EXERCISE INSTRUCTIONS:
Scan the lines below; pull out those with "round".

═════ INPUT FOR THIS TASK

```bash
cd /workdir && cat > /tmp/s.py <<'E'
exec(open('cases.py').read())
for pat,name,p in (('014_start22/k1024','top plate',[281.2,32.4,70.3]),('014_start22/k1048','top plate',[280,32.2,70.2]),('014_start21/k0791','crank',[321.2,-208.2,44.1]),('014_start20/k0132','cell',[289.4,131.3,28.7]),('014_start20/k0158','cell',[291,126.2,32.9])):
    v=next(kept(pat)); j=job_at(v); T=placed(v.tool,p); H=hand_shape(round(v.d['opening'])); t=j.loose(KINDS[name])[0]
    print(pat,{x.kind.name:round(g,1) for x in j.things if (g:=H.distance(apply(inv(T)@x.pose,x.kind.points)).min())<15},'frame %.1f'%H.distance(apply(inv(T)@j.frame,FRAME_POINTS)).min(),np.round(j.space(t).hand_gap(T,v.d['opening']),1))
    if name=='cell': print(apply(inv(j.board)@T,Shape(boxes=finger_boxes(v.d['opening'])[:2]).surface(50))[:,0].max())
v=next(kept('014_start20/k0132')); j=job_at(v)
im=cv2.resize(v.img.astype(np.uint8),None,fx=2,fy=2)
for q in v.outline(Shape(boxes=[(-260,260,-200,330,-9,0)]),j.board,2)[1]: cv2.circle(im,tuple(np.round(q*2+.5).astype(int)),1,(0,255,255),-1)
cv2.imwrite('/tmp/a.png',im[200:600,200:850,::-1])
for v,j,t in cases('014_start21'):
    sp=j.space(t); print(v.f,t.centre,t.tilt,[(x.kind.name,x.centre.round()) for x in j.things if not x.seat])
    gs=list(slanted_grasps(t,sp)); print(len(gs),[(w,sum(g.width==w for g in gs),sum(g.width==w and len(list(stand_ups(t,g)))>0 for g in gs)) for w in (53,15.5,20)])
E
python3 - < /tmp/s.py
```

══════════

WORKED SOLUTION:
    v=next(kept(pat)); j=job_at(v); T=placed(v.tool,p); H=hand_shape(round(v.d['opening'])); t=j.loose(KINDS[name])[0]
    print(pat,{x.kind.name:round(g,1) for x in j.things if (g:=H.distance(apply(inv(T)@x.pose,x.kind.points)).min())<15},'frame %.1f'%H.distance(apply(inv(T)@j.frame,FRAME_POINTS)).min(),np.round(j.space(t).hand_gap(T,v.d['opening']),1))
for q in v.outline(Shape(boxes=[(-260,260,-200,330,-9,0)]),j.board,2)[1]: cv2.circle(im,tuple(np.round(q*2+.5).astype(int)),1,(0,255,255),-1)
    sp=j.space(t); print(v.f,t.centre,t.tilt,[(x.kind.name,x.centre.round()) for x in j.things if not x.seat])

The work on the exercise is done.